Montseny participó en el gobierno republicano. Al igual que García Oliver, justificó esta entrada en el gobierno porque consideraba que era necesaria para impedir el desplazamiento de los libertarios de la dirección del proceso revolucionario. Fue ministra de Sanidad y Asistencia Social desde noviembre de 1936 hasta mayo de 1937 cuando cayó Largo Caballero. Esta participación le costaría no pocos disgustos y conflictos, y generaría una intensa polémica en el seno del anarquismo.
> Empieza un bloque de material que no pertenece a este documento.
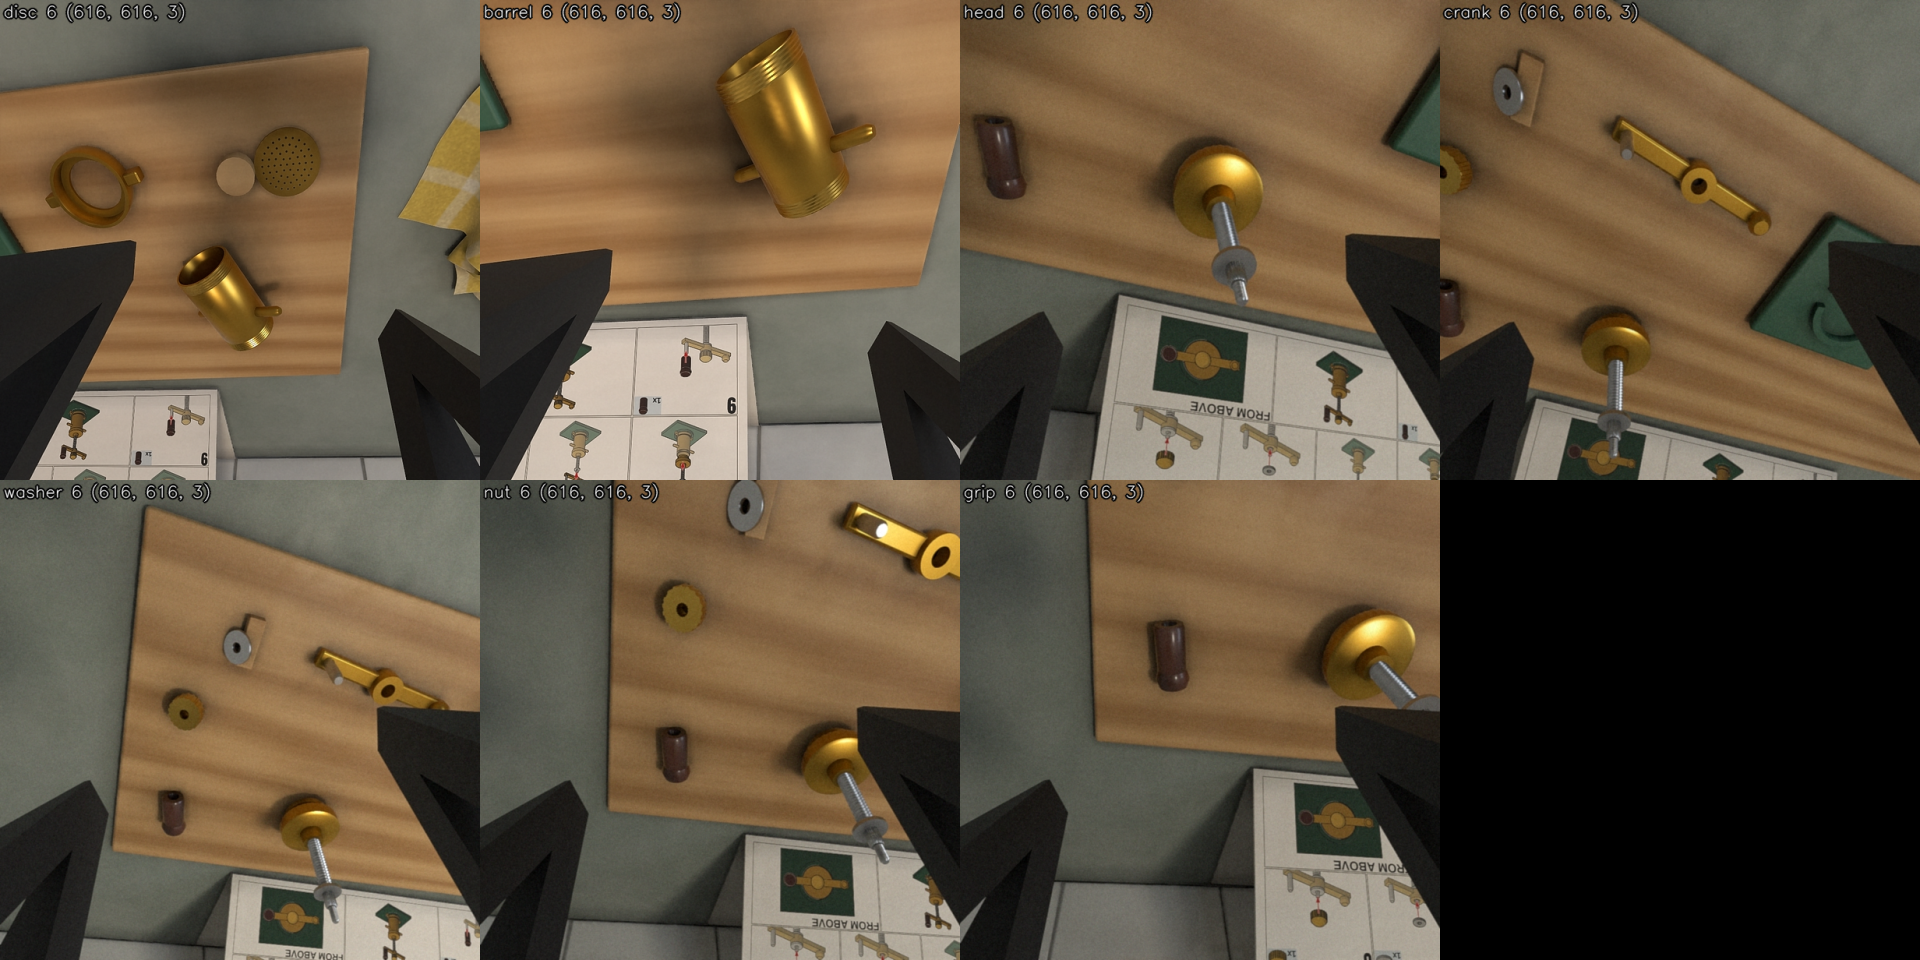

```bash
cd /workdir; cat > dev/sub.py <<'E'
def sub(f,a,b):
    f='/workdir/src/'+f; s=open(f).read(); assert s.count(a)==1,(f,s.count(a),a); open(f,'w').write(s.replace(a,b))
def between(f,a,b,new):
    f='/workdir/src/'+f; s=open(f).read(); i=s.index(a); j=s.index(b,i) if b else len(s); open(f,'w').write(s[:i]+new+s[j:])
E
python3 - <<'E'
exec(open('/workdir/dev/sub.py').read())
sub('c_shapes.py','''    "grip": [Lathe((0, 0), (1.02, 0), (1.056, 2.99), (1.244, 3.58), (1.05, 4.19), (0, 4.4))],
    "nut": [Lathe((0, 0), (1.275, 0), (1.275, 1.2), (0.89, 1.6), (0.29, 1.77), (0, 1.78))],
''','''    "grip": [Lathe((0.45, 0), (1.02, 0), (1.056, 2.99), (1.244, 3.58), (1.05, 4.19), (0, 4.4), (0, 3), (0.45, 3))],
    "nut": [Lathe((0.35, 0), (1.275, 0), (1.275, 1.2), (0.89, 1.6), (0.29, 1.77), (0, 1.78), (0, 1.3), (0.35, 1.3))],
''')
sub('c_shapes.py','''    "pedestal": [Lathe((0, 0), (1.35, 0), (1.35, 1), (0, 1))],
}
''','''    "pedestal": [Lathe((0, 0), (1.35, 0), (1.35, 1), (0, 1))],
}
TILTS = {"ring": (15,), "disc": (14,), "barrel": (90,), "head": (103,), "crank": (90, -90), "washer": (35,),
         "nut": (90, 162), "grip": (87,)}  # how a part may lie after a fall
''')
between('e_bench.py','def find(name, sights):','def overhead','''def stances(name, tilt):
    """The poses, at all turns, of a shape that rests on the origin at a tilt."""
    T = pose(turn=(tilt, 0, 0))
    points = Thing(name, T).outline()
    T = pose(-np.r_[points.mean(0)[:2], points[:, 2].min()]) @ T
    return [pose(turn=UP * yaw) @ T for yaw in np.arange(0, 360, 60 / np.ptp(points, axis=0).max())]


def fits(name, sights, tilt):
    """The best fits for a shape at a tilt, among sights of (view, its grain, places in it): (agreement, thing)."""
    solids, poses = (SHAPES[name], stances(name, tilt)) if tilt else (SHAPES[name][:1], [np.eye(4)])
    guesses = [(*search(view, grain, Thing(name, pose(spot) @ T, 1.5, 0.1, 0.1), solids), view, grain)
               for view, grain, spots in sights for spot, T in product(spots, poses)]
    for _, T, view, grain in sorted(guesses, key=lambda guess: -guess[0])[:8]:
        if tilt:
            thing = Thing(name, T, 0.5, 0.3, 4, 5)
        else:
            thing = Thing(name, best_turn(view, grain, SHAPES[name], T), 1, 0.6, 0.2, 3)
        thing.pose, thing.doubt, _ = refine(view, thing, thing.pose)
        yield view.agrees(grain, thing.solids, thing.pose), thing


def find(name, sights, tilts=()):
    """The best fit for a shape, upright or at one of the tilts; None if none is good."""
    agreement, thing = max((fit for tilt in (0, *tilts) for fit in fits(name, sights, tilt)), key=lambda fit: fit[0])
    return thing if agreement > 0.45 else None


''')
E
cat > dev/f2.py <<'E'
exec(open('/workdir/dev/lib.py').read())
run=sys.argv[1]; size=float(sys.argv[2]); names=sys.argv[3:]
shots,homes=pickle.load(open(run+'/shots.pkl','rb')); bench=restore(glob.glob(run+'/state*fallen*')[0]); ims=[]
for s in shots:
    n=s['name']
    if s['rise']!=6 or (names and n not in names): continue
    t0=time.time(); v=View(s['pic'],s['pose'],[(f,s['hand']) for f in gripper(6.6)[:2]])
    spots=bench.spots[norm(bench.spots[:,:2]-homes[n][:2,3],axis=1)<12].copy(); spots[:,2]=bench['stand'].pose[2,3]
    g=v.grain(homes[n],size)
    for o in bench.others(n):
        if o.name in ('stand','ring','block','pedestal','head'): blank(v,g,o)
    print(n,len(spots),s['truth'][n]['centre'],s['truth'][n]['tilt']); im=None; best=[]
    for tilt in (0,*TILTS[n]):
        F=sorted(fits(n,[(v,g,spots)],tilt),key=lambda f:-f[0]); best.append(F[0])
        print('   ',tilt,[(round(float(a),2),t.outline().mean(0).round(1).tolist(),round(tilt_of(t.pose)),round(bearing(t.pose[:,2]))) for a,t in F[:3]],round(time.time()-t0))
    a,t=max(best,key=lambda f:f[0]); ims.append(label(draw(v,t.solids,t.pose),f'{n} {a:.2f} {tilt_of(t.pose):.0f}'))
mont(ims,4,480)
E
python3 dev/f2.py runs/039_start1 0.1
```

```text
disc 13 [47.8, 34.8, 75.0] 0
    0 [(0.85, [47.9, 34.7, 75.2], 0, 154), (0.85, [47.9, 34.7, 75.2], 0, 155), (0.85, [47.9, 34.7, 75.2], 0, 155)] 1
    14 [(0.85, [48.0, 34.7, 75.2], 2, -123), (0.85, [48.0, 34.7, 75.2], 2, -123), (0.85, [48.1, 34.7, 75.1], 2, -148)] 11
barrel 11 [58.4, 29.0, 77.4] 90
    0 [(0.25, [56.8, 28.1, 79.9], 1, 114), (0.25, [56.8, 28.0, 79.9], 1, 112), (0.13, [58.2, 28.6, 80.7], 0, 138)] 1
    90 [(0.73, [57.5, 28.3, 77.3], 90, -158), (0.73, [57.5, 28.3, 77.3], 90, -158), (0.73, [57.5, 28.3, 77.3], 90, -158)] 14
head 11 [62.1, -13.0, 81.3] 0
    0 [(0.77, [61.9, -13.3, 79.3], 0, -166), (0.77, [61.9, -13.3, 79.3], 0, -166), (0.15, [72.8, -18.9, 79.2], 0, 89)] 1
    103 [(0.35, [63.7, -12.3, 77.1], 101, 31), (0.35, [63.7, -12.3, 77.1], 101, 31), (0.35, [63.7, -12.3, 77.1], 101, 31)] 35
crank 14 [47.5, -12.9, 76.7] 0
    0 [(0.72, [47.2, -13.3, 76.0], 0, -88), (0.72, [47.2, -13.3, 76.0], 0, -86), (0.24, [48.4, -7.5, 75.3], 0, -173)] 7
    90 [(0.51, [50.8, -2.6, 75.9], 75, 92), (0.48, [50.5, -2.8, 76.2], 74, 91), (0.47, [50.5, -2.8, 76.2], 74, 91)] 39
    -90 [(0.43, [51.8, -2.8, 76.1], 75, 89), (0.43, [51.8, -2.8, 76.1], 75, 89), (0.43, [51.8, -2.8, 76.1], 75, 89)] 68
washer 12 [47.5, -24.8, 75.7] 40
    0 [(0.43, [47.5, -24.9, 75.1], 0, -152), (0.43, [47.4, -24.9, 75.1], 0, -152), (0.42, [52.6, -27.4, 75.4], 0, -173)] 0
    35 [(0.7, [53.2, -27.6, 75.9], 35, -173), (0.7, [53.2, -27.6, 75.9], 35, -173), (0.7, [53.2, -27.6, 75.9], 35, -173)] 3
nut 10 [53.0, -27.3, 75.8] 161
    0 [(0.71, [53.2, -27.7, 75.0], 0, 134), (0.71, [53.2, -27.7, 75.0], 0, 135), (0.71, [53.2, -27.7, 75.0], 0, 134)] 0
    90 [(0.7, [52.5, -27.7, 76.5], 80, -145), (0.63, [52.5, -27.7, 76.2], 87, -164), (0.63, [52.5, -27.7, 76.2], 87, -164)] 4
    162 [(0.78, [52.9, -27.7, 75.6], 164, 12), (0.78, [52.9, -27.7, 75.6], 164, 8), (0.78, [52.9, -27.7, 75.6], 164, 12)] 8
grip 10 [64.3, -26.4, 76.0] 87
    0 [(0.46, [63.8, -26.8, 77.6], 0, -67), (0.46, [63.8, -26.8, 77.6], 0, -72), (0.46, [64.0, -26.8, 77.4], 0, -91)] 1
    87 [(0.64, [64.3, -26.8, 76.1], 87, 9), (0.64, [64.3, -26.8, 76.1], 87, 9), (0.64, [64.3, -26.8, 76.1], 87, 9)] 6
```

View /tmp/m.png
En el corto espacio en el que Federica Montseny fue ministra desarrolló una intensa actividad. Ideó espacios de acogida para los niños, comedores para embarazadas, centros “liberatorios” para prostitutas, un listado de profesiones para que pudiera ser ejercidas por minusválidos, y el primer proyecto de ley del aborto en España, aunque en Cataluña existía ya una ley propia. Pero el poco tiempo en el que tuvo responsabilidades políticas impidió que sus proyectos pudieran funcionar o ponerse en marcha; solamente consiguió abrir un hogar para niños en Valencia y un comedor para embarazadas.
Hasta el final de la guerra desarrolló una intensísima labor propagandística, tarea en la que siguió empeñándose al terminar la contienda en el exilio. Federica Montseny falleció en Toulouse en 1994.
Entre sus obras citaremos las siguientes: La Victoria. Novela en que se narran los problemas de orden moral que se le presentan a la mujer de ideas modernas (1925)El hijo de Clara. Segunda Parte de La Victoria (1927), y Acción de la mujer en la paz, y en la guerra (1938), una conferencia que pronunció en el Centro de Mujeres Libres.